Genetic testing in patients with EIEE and severe epilepsies in infancy: For all subtypes of EE genetic testing is highly recommended since a positive result avoids further diagnostics, allows for prognostic estimations and might have implications on therapeutic decisions. In this group of epilepsies, many private and de novo mutations are found. Few genes follow autosomal-recessive inheritance. Due to phenotypic and genotypic heterogeneity, a gene panel approach combined with a CNV analysis is recommended. In few cases, e.g. in typical Dravet syndrome or pyridoxine-responsive epilepsy, a targeted gene analysis will be effective. Prior to initiation of genetic testing as well as in cases with positive results, genetic counselling should be offered to parents.

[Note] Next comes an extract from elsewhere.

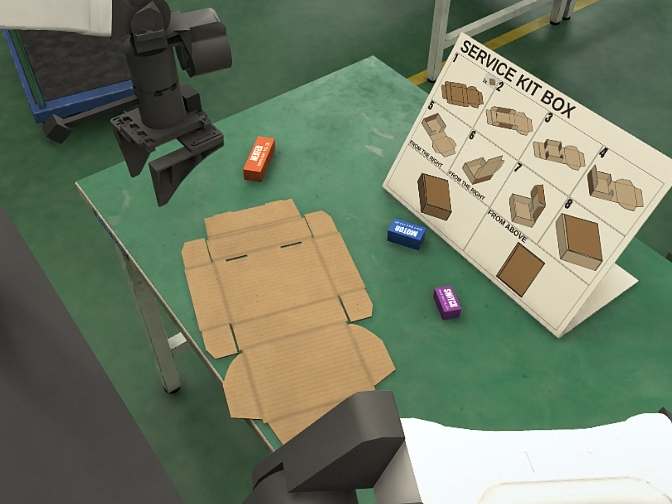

Genetic testing is recommended in all forms of epileptic encephalopathies since it has important influence in patient`s management. The genetic result helps to define a diagnosis, can spare further diagnostics, give advice for prognosis and genetic counseling and may influence therapy decisions. Prior to genetic testing a detailed genetic counseling is necessary to prevent negative socio-psychological effects in the affected families and unnecessary health costs. To date, only in a few of the common forms of generalized and focal epilepsies genetic testing should be performed as a routine diagnostic step, since major genes and consequences for clinical management are missing in most cases.